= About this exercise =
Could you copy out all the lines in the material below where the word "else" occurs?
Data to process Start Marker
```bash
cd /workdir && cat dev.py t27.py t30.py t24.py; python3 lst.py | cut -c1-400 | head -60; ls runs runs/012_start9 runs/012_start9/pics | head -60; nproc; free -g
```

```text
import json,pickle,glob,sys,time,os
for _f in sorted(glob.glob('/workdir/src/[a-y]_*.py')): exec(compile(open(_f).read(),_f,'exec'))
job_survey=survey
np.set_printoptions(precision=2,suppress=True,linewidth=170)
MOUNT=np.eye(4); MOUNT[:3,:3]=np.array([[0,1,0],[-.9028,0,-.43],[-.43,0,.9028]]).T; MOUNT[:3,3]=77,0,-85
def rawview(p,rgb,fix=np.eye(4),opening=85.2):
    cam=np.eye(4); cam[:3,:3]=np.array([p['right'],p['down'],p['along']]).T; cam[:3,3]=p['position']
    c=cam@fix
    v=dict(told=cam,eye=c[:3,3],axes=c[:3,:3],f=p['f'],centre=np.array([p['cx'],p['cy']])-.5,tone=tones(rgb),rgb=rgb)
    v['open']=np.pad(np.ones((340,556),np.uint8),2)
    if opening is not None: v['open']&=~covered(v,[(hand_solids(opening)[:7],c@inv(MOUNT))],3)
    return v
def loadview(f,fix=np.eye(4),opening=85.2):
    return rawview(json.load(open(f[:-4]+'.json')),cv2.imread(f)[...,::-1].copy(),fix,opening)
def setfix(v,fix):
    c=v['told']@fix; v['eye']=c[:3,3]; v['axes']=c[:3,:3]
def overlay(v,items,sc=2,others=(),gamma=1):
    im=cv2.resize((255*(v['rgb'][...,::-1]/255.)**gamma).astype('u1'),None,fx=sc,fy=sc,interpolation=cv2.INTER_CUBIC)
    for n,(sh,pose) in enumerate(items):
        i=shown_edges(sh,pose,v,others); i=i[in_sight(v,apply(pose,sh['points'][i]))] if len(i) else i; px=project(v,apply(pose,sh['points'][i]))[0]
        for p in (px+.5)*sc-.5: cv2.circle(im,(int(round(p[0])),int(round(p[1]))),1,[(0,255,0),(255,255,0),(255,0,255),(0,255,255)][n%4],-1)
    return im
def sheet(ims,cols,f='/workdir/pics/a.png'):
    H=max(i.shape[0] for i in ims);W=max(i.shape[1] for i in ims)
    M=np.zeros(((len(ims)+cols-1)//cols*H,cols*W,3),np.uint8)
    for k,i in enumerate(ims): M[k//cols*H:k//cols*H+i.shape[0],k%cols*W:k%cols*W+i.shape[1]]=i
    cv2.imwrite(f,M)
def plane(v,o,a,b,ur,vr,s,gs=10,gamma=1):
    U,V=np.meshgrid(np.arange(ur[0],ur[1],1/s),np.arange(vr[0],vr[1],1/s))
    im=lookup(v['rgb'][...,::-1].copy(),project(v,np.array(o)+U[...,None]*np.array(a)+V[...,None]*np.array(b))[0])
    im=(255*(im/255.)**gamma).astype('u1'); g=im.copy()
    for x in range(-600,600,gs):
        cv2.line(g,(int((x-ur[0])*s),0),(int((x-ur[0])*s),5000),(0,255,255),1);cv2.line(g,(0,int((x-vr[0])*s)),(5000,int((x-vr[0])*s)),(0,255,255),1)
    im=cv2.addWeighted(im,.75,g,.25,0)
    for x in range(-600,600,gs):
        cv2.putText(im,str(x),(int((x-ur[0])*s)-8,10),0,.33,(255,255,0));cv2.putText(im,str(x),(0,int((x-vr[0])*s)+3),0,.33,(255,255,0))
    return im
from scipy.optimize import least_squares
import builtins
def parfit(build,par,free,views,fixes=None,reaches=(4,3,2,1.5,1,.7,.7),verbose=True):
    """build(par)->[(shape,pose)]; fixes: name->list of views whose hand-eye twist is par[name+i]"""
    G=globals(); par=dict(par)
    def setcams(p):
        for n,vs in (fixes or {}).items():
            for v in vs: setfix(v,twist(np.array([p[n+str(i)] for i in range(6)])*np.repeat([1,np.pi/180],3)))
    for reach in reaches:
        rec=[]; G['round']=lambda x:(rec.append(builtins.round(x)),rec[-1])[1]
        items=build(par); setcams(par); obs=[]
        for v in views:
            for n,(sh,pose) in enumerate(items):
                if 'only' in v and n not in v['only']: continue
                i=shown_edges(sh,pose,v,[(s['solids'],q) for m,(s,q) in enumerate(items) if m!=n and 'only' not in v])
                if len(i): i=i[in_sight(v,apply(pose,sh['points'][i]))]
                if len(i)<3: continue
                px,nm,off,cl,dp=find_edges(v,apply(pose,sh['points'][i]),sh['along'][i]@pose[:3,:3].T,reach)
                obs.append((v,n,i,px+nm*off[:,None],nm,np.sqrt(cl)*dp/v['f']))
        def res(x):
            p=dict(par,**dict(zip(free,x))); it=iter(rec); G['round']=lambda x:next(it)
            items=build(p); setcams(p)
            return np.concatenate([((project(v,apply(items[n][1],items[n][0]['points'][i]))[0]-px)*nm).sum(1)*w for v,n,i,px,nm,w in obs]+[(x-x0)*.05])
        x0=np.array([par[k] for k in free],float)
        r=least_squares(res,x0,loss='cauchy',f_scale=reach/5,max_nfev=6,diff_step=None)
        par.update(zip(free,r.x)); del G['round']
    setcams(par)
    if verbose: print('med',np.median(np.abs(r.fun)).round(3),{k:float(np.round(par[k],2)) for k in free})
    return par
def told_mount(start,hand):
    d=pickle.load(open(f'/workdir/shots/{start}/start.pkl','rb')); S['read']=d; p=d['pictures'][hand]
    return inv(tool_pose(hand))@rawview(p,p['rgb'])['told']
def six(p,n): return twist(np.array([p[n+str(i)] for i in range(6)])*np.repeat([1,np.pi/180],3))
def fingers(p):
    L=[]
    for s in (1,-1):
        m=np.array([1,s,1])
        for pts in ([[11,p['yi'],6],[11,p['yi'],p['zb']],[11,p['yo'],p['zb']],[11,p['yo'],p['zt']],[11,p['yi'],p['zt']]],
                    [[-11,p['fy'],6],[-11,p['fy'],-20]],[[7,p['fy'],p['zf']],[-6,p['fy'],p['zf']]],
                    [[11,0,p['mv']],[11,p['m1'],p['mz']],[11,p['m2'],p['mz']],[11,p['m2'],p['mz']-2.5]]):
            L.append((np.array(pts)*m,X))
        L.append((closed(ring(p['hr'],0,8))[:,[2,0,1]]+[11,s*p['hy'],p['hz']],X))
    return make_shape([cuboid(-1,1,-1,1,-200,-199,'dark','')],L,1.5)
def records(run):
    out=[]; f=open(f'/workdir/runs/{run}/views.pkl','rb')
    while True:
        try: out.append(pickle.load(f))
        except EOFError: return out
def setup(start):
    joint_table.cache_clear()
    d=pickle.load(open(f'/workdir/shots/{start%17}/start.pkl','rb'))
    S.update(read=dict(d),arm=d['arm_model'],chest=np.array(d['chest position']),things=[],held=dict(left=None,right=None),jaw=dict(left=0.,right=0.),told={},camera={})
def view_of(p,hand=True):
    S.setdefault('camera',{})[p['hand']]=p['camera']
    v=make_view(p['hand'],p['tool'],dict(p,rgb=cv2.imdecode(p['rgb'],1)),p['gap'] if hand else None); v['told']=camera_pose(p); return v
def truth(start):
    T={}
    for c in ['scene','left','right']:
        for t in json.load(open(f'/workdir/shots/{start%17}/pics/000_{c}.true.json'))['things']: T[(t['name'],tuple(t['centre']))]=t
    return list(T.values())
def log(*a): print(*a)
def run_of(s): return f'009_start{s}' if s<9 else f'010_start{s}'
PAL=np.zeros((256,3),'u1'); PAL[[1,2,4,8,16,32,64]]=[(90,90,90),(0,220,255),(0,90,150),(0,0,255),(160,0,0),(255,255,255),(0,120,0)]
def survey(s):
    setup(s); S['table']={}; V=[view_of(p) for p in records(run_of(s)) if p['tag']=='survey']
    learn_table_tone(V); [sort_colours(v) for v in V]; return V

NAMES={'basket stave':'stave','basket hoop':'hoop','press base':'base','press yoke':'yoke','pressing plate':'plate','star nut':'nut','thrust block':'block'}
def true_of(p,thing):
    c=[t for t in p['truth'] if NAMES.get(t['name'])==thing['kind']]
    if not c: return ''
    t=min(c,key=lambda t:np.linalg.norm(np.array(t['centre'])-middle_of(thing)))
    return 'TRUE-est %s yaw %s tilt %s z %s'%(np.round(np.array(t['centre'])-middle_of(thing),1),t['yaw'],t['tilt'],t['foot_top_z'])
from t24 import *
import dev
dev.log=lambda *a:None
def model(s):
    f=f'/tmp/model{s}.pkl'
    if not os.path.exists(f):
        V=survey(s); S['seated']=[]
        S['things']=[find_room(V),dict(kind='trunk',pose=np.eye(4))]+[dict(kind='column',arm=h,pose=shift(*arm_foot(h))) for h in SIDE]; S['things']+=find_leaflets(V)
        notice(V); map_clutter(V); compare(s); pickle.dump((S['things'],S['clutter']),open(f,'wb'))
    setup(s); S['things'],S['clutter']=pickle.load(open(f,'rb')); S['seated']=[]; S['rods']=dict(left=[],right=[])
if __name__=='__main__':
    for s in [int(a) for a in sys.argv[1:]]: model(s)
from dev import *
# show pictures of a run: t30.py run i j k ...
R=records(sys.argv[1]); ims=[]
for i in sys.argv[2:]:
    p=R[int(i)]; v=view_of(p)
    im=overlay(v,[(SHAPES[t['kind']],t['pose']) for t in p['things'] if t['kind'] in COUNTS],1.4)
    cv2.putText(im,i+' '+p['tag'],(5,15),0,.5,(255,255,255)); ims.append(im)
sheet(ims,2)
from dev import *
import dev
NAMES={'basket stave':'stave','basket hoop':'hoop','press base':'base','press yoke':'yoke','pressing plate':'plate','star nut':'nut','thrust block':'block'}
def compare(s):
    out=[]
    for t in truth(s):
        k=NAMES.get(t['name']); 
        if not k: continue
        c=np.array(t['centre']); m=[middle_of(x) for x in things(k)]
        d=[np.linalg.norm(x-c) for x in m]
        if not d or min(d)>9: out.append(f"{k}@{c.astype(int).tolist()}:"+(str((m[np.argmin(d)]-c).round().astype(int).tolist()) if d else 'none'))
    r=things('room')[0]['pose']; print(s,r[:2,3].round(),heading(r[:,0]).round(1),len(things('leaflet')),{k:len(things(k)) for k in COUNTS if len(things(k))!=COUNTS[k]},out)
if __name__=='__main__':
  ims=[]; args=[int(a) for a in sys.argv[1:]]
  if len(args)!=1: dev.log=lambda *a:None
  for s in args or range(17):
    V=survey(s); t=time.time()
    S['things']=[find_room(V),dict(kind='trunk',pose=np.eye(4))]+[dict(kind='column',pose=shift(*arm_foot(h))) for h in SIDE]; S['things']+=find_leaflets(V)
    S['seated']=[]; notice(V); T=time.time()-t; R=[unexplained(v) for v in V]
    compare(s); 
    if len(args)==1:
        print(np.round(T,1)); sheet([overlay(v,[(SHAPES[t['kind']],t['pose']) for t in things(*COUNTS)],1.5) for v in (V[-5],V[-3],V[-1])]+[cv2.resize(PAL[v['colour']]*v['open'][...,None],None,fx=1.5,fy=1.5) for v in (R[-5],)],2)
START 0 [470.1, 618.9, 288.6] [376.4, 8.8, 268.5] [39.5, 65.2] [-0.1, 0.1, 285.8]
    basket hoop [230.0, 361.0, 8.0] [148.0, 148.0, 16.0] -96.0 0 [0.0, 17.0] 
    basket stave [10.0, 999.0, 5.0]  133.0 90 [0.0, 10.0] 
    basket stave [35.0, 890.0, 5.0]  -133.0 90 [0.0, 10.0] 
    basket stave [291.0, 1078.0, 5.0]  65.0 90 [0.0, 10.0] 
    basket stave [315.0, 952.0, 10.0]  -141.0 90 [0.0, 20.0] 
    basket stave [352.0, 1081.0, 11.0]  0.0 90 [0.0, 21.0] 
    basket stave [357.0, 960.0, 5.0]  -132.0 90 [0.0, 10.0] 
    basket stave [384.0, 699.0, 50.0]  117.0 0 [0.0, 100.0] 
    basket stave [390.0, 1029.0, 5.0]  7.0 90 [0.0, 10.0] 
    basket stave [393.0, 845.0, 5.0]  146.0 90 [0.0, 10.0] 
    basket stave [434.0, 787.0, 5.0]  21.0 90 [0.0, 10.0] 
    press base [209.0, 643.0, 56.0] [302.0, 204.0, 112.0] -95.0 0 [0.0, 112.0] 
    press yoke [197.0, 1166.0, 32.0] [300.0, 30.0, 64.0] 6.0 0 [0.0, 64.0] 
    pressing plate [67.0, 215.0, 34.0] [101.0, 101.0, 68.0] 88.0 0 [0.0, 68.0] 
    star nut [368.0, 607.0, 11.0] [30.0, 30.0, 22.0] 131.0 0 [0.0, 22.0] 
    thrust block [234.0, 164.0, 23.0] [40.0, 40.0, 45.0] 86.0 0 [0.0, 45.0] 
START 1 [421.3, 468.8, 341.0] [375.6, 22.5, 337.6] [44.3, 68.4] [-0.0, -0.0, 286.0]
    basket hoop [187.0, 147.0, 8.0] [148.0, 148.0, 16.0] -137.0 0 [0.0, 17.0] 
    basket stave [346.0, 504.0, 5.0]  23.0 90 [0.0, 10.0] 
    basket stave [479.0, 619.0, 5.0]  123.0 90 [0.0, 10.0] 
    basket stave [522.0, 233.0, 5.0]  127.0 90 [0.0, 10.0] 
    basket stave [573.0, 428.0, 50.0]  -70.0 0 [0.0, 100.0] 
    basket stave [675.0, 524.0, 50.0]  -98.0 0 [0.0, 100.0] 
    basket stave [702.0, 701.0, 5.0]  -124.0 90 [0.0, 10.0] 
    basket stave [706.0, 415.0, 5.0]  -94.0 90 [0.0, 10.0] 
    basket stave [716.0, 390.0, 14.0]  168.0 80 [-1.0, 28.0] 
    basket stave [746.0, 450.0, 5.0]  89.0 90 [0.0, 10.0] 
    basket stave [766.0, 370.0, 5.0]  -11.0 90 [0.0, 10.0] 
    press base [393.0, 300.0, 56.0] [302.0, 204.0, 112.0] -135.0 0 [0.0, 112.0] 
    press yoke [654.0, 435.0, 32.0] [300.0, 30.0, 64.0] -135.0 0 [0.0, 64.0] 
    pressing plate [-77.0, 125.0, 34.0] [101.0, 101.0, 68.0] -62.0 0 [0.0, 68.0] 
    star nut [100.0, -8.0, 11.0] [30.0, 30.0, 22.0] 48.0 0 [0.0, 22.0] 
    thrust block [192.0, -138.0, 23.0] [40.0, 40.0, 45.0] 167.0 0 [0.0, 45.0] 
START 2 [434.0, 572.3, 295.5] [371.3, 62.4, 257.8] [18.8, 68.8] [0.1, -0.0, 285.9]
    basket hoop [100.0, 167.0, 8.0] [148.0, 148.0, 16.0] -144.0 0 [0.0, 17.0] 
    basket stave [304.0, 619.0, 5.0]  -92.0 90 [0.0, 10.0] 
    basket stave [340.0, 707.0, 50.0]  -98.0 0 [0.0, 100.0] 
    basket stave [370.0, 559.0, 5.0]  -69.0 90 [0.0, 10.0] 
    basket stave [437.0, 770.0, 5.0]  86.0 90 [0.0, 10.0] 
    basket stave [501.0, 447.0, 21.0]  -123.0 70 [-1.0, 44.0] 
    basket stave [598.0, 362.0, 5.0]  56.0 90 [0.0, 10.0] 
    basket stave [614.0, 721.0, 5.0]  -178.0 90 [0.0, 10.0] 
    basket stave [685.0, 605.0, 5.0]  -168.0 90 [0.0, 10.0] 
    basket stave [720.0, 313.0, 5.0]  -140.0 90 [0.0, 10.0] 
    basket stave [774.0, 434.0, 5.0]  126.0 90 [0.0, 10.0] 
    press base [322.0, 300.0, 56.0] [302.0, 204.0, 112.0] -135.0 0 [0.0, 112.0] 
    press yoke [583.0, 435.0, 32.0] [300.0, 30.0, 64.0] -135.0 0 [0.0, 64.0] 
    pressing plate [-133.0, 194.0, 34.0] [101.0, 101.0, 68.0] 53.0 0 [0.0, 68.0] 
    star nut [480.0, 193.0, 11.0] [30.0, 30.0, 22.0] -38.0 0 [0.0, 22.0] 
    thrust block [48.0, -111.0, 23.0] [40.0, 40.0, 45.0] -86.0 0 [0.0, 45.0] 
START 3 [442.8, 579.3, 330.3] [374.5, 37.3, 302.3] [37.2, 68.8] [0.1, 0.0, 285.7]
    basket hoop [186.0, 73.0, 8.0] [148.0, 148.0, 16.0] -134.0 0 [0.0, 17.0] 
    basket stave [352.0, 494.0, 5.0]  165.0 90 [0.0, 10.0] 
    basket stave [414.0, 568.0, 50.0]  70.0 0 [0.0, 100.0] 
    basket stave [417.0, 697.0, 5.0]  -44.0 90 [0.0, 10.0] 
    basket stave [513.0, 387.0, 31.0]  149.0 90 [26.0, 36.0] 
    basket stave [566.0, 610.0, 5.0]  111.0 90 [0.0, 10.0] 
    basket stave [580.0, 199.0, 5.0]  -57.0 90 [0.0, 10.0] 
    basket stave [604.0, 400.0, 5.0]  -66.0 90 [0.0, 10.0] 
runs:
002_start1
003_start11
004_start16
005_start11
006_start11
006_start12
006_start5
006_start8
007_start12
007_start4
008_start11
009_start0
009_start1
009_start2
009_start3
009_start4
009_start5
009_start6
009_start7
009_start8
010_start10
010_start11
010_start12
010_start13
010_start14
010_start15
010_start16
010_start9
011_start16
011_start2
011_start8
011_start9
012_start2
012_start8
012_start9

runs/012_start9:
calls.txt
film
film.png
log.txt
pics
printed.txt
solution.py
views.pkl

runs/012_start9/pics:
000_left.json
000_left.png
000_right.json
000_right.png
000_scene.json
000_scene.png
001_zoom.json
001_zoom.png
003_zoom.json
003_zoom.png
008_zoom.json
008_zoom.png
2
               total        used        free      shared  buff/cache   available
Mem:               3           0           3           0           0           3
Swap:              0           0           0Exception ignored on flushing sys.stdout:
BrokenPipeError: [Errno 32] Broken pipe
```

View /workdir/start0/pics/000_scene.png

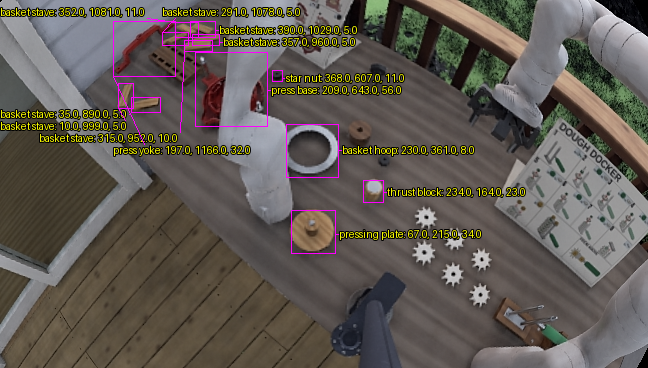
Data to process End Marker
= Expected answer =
        i=shown_edges(sh,pose,v,others); i=i[in_sight(v,apply(pose,sh['points'][i]))] if len(i) else i; px=project(v,apply(pose,sh['points'][i]))[0]
    v=make_view(p['hand'],p['tool'],dict(p,rgb=cv2.imdecode(p['rgb'],1)),p['gap'] if hand else None); v['told']=camera_pose(p); return v
def run_of(s): return f'009_start{s}' if s<9 else f'010_start{s}'
        if not d or min(d)>9: out.append(f"{k}@{c.astype(int).tolist()}:"+(str((m[np.argmin(d)]-c).round().astype(int).tolist()) if d else 'none'))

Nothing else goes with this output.